Heyvaert accepted that the ruling raised questions about separation of powers. However, she argued that the threat to the separation of powers came predominantly from the failure of the legislative branch to hold contemporary governments to account. This failure is all the more pronounced in policy areas characterized by a high level of transnational decision-making, such as climate change.
Heyvaert also addressed the claim that the court’s ruling was needed to protect future generations, noting that global warming is not just an issue that will affect those in the future. Many people today are already experiencing negative impacts from climate change, she said.
The Dutch government recently appealed the district court’s decision. Heyvaert indicated that, although the appeals court might conceivably understand executive discretion in a more extensive way than the district court and on that basis reverse the ruling, there were two outcomes which she hoped would be averted. First, countries’ regional and international climate change commitments, such as those assumed by the Netherlands in the EU context, should not be treated as maximum ceilings that do not allow opt–ups. Secondly, Heyvaert suggested that, however the case is decided on appeal, the court should not send the message that science is too complicated for the courts, as this would lead the judiciary to stay out of issues like climate change and nanotechnology in the future. She argued that in reality courts have an important contribution to make and can develop viable mechanisms for assessing relevant scientific issues.

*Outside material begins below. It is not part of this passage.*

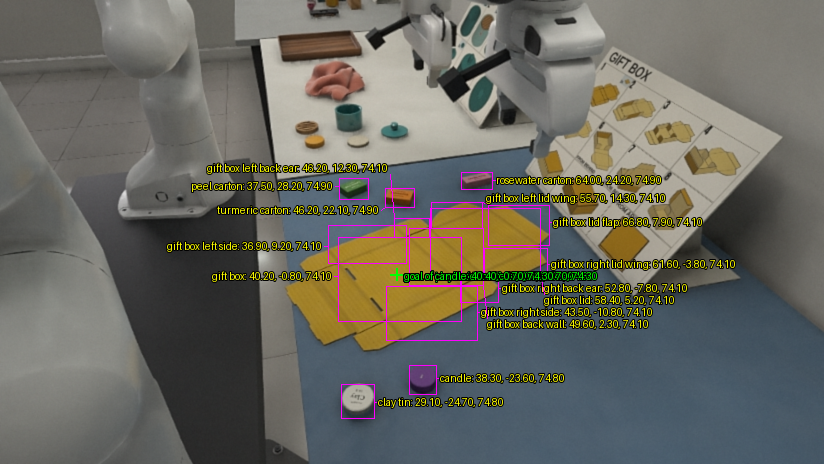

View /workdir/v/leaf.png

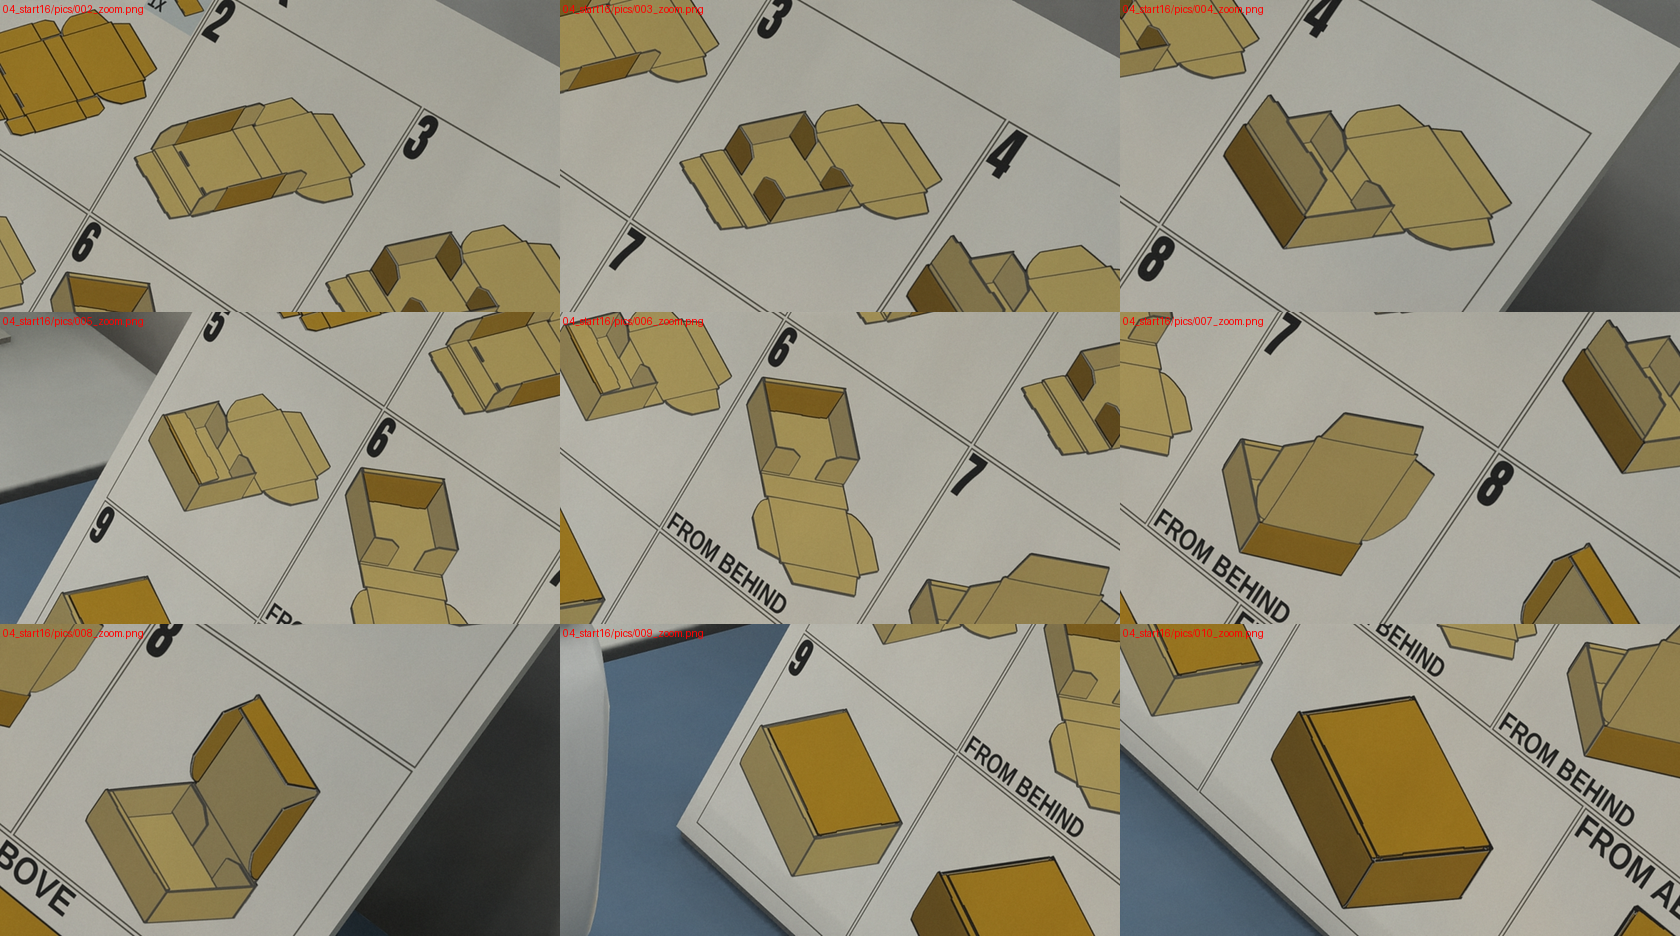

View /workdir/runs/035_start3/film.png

The panel discussion featuring Heyvaert, Cox, and Bergkamp was co-sponsored by the Penn Program on Regulation, the Kleinman Center for Energy Policy, the Wharton Risk Management and Decision Processes Center, the Department of Germanic Languages and Literatures, the Initiative for Global Environmental Leadership, and the Perry World House, all at the University of Pennsylvania. Penn Law professor Cary Coglianese, director of the Penn Program on Regulation, moderated the discussion.
Video clips of Mr. Cox’s opening remarks along with panel members’ follow-on discussion can be found at the website for the Kleinman Center for Energy Policy. The Kleinman Center was created in 2014 following a gift to PennDesign from Scott and Wendy Kleinman. The Center is located upstairs at Penn’s historic Fisher Fine Arts Library building, where the panel discussion was held.